There aren’t many things I love more than talking shit. When we were at the Rockies/Cubs game on Saturday, Ben started making fun of the White Sox fan sitting nearby, because he was eating a hot dog with ketchup on it. Making fun of ketchup on hot dogs is only one way Chicagoans assert their superiority over everyone else in the world. I don’t even eat hot dogs and I can list the acceptable toppings, which include mustard, onions, pickle relish, celery salt, sport peppers, and tomato. Ketchup on a hot dog is a sin against humanity, rivaled only by New York style pizza that is cut in triangles and supposed to be folded (the thought of folding a slice of pizza is terrifying and wrong, like the Yankees).
So Ben lays into the Sox fan, who’s just sitting there in a sea of Cubs fans, minding his own business. He really shouldn’t have started, because Coors Field is overflowing with Cubs fans, and really, they make fun of themselves. I’ll see you one ketchup-eating hot dog guy and raise you one crazy tan woman with a Cubs jersey and white short shorts up her ass. White shorts up your ass is like the Big Joker of stupidity — nothing can beat that. But just in case, I’ll include woman with off-the-shoulder-elasticy Cubs jersey and 900 nondescript white dudes with random facial hair who wear their Cubs hats and cheer for the team like they’ll turn into pumpkins at midnight if the Cubs don’t win but couldn’t name four Cubs players without looking at the scoreboard.
It’s not that I hate the Cubs. I don’t. I love Carlos Zambrano. My dear, sweet Nana (you didn’t call her grandma) was a Cubs fan, and afternoons at her house were always filled with the drone of the Cubs announcers. My mom’s family is from the north side, and I’m from the north side, so I was born to be a Cubs fan (although, to be fair, my dad’s wacky Lithuanian family is from, well, Lithuania, but later the south side).
Unfortunately, I wasn’t into sports when I was a kid. When I got older, I hated when the Cubs had night games and it was impossible to park anywhere. When I grew up and got a real job, I hated all the drunk-ass Cubs fans crammed into the Red Line when I went home to Andersonville. It was all just too much.

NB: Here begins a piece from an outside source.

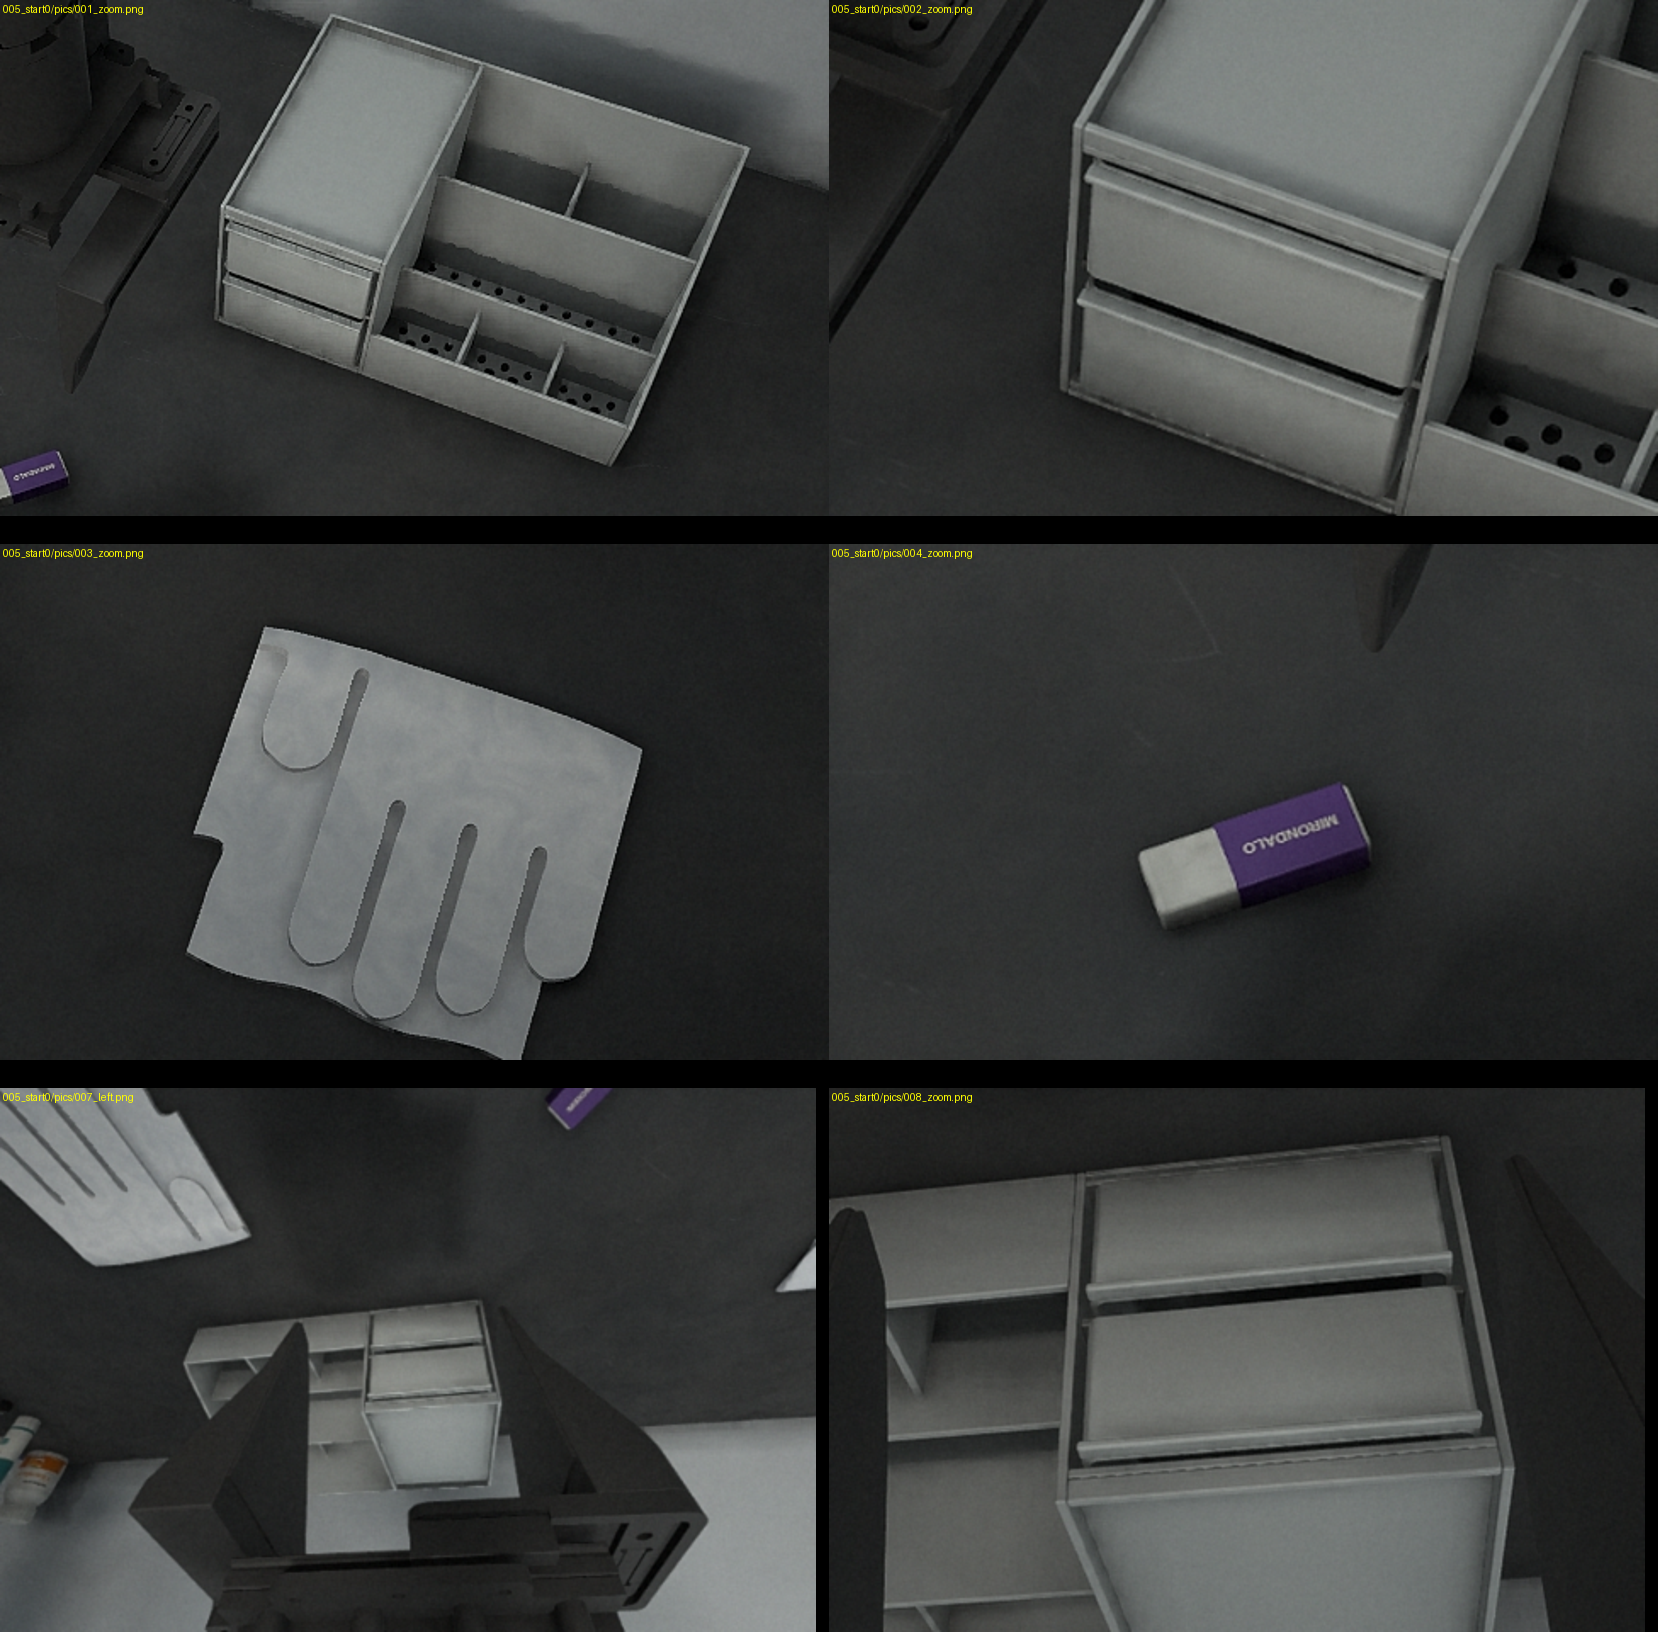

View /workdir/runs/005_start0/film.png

It was too much last week when the Cubs were here. Coors Field was packed with ass shorts and annoying guys who booed when Jamey Carroll hit a grand slam (Who does that? Say it with me in your best Dan Hawkins voice, “IT’S JAMEY CARROLL!”). At Beers of the World, they ran out of Sierra Nevada and Five Barrel, so I had to get a Guinness. Getting tickets sucked, so on Saturday we had to sit in the bleachers, where some ridiculous teenager who didn’t know what the “H” and “E” on the scoreboard meant got a big glob of nacho cheese on the back of my sweet-ass custom White Sox shirt and spent the whole game talking about how bored he was and asking where all the bitchez were.
At least the five other Rockies fans and I got to witness the team blowing out the Cubs 15-2, which I suppose made suffering through the infestation worth it. I just don’t know, though, who all these Cubs fans are. Are they from Chicago? Is it trendy to be a Cubs fan now? Are the Cubs the American Idol of baseball — something that millions of people are into even though it’s lame? Is being a Cubs fan a rite of passage for Lincoln Park Trixie and Chad types, no matter where they live?
I don’t know, and I shouldn’t hold the fans against the team, but sometimes I can’t help it. I wouldn’t even be talking shit like this right now if Ben hadn’t started in on the guy with ketchup. We White Sox fans may be a minority, but we look out for each other and we don’t wear white shorts up our asses.